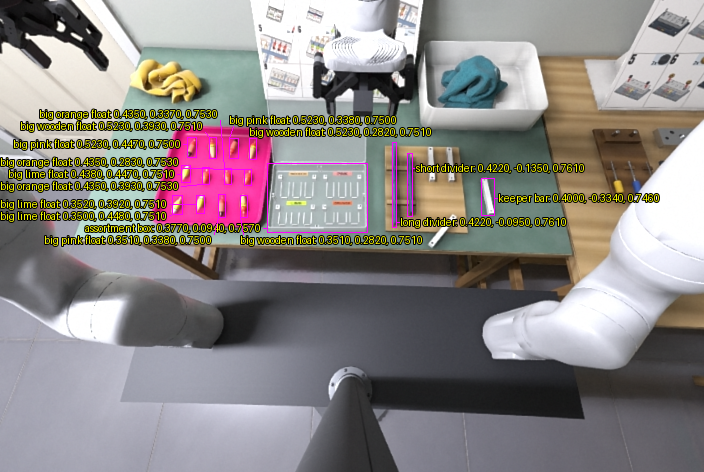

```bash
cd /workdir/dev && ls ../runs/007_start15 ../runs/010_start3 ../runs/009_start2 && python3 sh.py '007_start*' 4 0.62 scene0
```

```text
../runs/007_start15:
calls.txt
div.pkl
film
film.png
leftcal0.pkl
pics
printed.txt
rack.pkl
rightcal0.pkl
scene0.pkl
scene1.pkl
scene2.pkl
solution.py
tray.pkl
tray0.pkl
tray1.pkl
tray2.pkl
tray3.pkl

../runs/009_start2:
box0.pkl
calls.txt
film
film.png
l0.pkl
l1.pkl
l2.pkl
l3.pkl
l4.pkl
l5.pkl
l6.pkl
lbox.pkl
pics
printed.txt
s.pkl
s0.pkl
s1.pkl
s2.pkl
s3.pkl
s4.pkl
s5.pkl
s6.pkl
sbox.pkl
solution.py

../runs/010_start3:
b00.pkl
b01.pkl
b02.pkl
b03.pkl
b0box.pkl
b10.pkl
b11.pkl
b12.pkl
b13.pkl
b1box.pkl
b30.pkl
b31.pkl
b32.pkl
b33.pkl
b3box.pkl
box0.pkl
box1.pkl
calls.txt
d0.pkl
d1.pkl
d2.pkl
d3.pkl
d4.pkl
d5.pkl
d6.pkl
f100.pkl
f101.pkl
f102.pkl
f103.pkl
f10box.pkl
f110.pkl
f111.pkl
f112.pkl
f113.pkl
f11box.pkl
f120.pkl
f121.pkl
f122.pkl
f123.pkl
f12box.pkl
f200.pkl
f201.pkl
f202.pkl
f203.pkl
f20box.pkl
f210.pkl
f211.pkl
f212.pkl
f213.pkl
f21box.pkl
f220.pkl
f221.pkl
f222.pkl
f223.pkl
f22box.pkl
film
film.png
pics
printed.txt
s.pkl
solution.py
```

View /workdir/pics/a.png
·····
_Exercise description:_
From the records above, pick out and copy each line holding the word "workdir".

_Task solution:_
cd /workdir/dev && ls ../runs/007_start15 ../runs/010_start3 ../runs/009_start2 && python3 sh.py '007_start*' 4 0.62 scene0
View /workdir/pics/a.png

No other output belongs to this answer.